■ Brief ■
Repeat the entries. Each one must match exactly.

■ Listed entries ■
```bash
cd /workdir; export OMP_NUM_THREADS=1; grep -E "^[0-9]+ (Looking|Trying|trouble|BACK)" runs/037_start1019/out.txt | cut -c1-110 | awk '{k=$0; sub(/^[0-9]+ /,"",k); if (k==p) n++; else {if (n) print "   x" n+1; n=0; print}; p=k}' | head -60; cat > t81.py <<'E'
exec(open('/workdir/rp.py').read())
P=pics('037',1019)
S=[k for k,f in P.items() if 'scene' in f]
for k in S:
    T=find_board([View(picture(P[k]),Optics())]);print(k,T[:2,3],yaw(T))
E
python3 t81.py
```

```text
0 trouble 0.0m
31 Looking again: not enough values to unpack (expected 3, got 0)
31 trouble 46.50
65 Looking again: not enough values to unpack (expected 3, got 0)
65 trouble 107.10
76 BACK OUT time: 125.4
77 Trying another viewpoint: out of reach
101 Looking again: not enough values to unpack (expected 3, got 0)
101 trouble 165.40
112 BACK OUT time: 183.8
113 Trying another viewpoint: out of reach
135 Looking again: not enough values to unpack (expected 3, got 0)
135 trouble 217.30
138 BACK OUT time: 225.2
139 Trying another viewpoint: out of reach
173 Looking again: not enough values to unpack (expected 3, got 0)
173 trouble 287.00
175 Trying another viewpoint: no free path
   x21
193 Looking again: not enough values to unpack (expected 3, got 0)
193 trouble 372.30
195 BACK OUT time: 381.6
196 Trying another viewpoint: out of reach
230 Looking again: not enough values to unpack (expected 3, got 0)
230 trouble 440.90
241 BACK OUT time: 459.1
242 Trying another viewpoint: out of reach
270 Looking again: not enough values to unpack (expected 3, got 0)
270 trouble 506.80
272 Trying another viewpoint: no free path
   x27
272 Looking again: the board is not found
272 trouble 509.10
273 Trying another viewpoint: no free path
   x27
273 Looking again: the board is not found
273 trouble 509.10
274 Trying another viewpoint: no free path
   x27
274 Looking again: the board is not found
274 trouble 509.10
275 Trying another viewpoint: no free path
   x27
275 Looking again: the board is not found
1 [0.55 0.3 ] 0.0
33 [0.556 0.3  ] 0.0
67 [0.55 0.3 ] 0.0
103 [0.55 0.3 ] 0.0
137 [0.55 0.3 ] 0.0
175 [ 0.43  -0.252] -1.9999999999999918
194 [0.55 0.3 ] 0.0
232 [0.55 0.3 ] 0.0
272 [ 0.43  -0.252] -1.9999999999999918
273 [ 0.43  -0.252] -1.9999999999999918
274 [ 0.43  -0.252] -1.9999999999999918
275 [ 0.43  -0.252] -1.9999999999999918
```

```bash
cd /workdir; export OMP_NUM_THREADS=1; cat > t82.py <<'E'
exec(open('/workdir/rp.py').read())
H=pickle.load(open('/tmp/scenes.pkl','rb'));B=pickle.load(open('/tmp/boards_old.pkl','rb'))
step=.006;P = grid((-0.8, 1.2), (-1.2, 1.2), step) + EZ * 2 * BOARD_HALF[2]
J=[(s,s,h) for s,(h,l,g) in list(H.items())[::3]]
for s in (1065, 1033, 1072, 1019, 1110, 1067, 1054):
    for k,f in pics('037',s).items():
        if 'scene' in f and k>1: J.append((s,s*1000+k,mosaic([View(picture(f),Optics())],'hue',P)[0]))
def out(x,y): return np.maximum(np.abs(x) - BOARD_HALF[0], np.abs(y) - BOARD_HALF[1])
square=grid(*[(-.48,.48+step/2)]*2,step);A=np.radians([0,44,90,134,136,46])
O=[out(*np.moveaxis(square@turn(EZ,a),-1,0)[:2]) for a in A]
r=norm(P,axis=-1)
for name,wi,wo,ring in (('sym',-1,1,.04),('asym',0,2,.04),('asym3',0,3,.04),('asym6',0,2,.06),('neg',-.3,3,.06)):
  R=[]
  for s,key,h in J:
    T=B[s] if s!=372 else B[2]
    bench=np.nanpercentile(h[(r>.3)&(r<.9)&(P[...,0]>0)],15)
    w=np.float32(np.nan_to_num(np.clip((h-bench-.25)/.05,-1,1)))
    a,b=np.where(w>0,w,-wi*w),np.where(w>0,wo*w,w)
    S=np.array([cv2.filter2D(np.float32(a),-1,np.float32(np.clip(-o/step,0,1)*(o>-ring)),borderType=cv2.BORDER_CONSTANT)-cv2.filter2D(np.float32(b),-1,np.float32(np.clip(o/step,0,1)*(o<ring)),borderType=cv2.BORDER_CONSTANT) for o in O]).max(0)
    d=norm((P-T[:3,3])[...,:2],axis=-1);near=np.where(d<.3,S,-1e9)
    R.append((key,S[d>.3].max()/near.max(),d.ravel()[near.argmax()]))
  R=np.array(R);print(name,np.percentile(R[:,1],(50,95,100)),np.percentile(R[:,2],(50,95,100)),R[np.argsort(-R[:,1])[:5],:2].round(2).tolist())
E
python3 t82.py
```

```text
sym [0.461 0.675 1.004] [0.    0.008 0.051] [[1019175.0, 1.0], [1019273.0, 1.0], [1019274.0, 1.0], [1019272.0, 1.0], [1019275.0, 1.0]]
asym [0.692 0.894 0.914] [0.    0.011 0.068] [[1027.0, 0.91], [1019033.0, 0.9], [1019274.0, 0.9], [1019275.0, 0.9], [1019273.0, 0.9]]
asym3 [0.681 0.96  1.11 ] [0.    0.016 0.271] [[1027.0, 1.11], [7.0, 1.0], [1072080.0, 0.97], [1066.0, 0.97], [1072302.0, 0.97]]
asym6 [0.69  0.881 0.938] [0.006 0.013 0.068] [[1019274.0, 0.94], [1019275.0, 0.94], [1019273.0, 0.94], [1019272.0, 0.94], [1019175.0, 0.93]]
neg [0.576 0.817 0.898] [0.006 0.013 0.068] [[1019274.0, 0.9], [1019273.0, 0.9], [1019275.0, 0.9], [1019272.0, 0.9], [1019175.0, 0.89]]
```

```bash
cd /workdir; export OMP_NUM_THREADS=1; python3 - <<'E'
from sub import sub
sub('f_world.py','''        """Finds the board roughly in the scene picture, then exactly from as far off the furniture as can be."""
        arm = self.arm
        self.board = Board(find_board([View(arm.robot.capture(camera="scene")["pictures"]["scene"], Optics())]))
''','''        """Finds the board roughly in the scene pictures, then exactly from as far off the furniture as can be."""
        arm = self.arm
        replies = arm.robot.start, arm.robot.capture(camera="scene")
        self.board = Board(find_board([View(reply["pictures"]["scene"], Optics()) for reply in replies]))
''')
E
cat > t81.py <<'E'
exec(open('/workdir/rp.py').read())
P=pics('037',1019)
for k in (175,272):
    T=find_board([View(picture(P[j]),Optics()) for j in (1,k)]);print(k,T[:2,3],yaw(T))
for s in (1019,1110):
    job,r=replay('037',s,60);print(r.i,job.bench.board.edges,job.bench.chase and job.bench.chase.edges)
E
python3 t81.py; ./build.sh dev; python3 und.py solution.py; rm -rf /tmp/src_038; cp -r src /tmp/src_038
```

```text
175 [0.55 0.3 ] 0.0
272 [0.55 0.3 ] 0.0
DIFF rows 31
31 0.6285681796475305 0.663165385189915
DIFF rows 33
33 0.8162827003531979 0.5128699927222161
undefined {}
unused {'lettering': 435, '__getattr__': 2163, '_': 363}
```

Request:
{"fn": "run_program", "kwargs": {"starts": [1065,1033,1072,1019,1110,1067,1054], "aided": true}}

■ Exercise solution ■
```bash
cd /workdir; export OMP_NUM_THREADS=1; grep -E "^[0-9]+ (Looking|Trying|trouble|BACK)" runs/037_start1019/out.txt | cut -c1-110 | awk '{k=$0; sub(/^[0-9]+ /,"",k); if (k==p) n++; else {if (n) print "   x" n+1; n=0; print}; p=k}' | head -60; cat > t81.py <<'E'
exec(open('/workdir/rp.py').read())
P=pics('037',1019)
S=[k for k,f in P.items() if 'scene' in f]
for k in S:
    T=find_board([View(picture(P[k]),Optics())]);print(k,T[:2,3],yaw(T))
E
python3 t81.py
```

```text
0 trouble 0.0m
31 Looking again: not enough values to unpack (expected 3, got 0)
31 trouble 46.50
65 Looking again: not enough values to unpack (expected 3, got 0)
65 trouble 107.10
76 BACK OUT time: 125.4
77 Trying another viewpoint: out of reach
101 Looking again: not enough values to unpack (expected 3, got 0)
101 trouble 165.40
112 BACK OUT time: 183.8
113 Trying another viewpoint: out of reach
135 Looking again: not enough values to unpack (expected 3, got 0)
135 trouble 217.30
138 BACK OUT time: 225.2
139 Trying another viewpoint: out of reach
173 Looking again: not enough values to unpack (expected 3, got 0)
173 trouble 287.00
175 Trying another viewpoint: no free path
   x21
193 Looking again: not enough values to unpack (expected 3, got 0)
193 trouble 372.30
195 BACK OUT time: 381.6
196 Trying another viewpoint: out of reach
230 Looking again: not enough values to unpack (expected 3, got 0)
230 trouble 440.90
241 BACK OUT time: 459.1
242 Trying another viewpoint: out of reach
270 Looking again: not enough values to unpack (expected 3, got 0)
270 trouble 506.80
272 Trying another viewpoint: no free path
   x27
272 Looking again: the board is not found
272 trouble 509.10
273 Trying another viewpoint: no free path
   x27
273 Looking again: the board is not found
273 trouble 509.10
274 Trying another viewpoint: no free path
   x27
274 Looking again: the board is not found
274 trouble 509.10
275 Trying another viewpoint: no free path
   x27
275 Looking again: the board is not found
1 [0.55 0.3 ] 0.0
33 [0.556 0.3  ] 0.0
67 [0.55 0.3 ] 0.0
103 [0.55 0.3 ] 0.0
137 [0.55 0.3 ] 0.0
175 [ 0.43  -0.252] -1.9999999999999918
194 [0.55 0.3 ] 0.0
232 [0.55 0.3 ] 0.0
272 [ 0.43  -0.252] -1.9999999999999918
273 [ 0.43  -0.252] -1.9999999999999918
274 [ 0.43  -0.252] -1.9999999999999918
275 [ 0.43  -0.252] -1.9999999999999918
```

```bash
cd /workdir; export OMP_NUM_THREADS=1; cat > t82.py <<'E'
exec(open('/workdir/rp.py').read())
H=pickle.load(open('/tmp/scenes.pkl','rb'));B=pickle.load(open('/tmp/boards_old.pkl','rb'))
step=.006;P = grid((-0.8, 1.2), (-1.2, 1.2), step) + EZ * 2 * BOARD_HALF[2]
J=[(s,s,h) for s,(h,l,g) in list(H.items())[::3]]
for s in (1065, 1033, 1072, 1019, 1110, 1067, 1054):
    for k,f in pics('037',s).items():
        if 'scene' in f and k>1: J.append((s,s*1000+k,mosaic([View(picture(f),Optics())],'hue',P)[0]))
def out(x,y): return np.maximum(np.abs(x) - BOARD_HALF[0], np.abs(y) - BOARD_HALF[1])
square=grid(*[(-.48,.48+step/2)]*2,step);A=np.radians([0,44,90,134,136,46])
O=[out(*np.moveaxis(square@turn(EZ,a),-1,0)[:2]) for a in A]
r=norm(P,axis=-1)
for name,wi,wo,ring in (('sym',-1,1,.04),('asym',0,2,.04),('asym3',0,3,.04),('asym6',0,2,.06),('neg',-.3,3,.06)):
  R=[]
  for s,key,h in J:
    T=B[s] if s!=372 else B[2]
    bench=np.nanpercentile(h[(r>.3)&(r<.9)&(P[...,0]>0)],15)
    w=np.float32(np.nan_to_num(np.clip((h-bench-.25)/.05,-1,1)))
    a,b=np.where(w>0,w,-wi*w),np.where(w>0,wo*w,w)
    S=np.array([cv2.filter2D(np.float32(a),-1,np.float32(np.clip(-o/step,0,1)*(o>-ring)),borderType=cv2.BORDER_CONSTANT)-cv2.filter2D(np.float32(b),-1,np.float32(np.clip(o/step,0,1)*(o<ring)),borderType=cv2.BORDER_CONSTANT) for o in O]).max(0)
    d=norm((P-T[:3,3])[...,:2],axis=-1);near=np.where(d<.3,S,-1e9)
    R.append((key,S[d>.3].max()/near.max(),d.ravel()[near.argmax()]))
  R=np.array(R);print(name,np.percentile(R[:,1],(50,95,100)),np.percentile(R[:,2],(50,95,100)),R[np.argsort(-R[:,1])[:5],:2].round(2).tolist())
E
python3 t82.py
```

```text
sym [0.461 0.675 1.004] [0.    0.008 0.051] [[1019175.0, 1.0], [1019273.0, 1.0], [1019274.0, 1.0], [1019272.0, 1.0], [1019275.0, 1.0]]
asym [0.692 0.894 0.914] [0.    0.011 0.068] [[1027.0, 0.91], [1019033.0, 0.9], [1019274.0, 0.9], [1019275.0, 0.9], [1019273.0, 0.9]]
asym3 [0.681 0.96  1.11 ] [0.    0.016 0.271] [[1027.0, 1.11], [7.0, 1.0], [1072080.0, 0.97], [1066.0, 0.97], [1072302.0, 0.97]]
asym6 [0.69  0.881 0.938] [0.006 0.013 0.068] [[1019274.0, 0.94], [1019275.0, 0.94], [1019273.0, 0.94], [1019272.0, 0.94], [1019175.0, 0.93]]
neg [0.576 0.817 0.898] [0.006 0.013 0.068] [[1019274.0, 0.9], [1019273.0, 0.9], [1019275.0, 0.9], [1019272.0, 0.9], [1019175.0, 0.89]]
```

```bash
cd /workdir; export OMP_NUM_THREADS=1; python3 - <<'E'
from sub import sub
sub('f_world.py','''        """Finds the board roughly in the scene picture, then exactly from as far off the furniture as can be."""
        arm = self.arm
        self.board = Board(find_board([View(arm.robot.capture(camera="scene")["pictures"]["scene"], Optics())]))
''','''        """Finds the board roughly in the scene pictures, then exactly from as far off the furniture as can be."""
        arm = self.arm
        replies = arm.robot.start, arm.robot.capture(camera="scene")
        self.board = Board(find_board([View(reply["pictures"]["scene"], Optics()) for reply in replies]))
''')
E
cat > t81.py <<'E'
exec(open('/workdir/rp.py').read())
P=pics('037',1019)
for k in (175,272):
    T=find_board([View(picture(P[j]),Optics()) for j in (1,k)]);print(k,T[:2,3],yaw(T))
for s in (1019,1110):
    job,r=replay('037',s,60);print(r.i,job.bench.board.edges,job.bench.chase and job.bench.chase.edges)
E
python3 t81.py; ./build.sh dev; python3 und.py solution.py; rm -rf /tmp/src_038; cp -r src /tmp/src_038
```

```text
175 [0.55 0.3 ] 0.0
272 [0.55 0.3 ] 0.0
DIFF rows 31
31 0.6285681796475305 0.663165385189915
DIFF rows 33
33 0.8162827003531979 0.5128699927222161
undefined {}
unused {'lettering': 435, '__getattr__': 2163, '_': 363}
```

Request:
{"fn": "run_program", "kwargs": {"starts": [1065,1033,1072,1019,1110,1067,1054], "aided": true}}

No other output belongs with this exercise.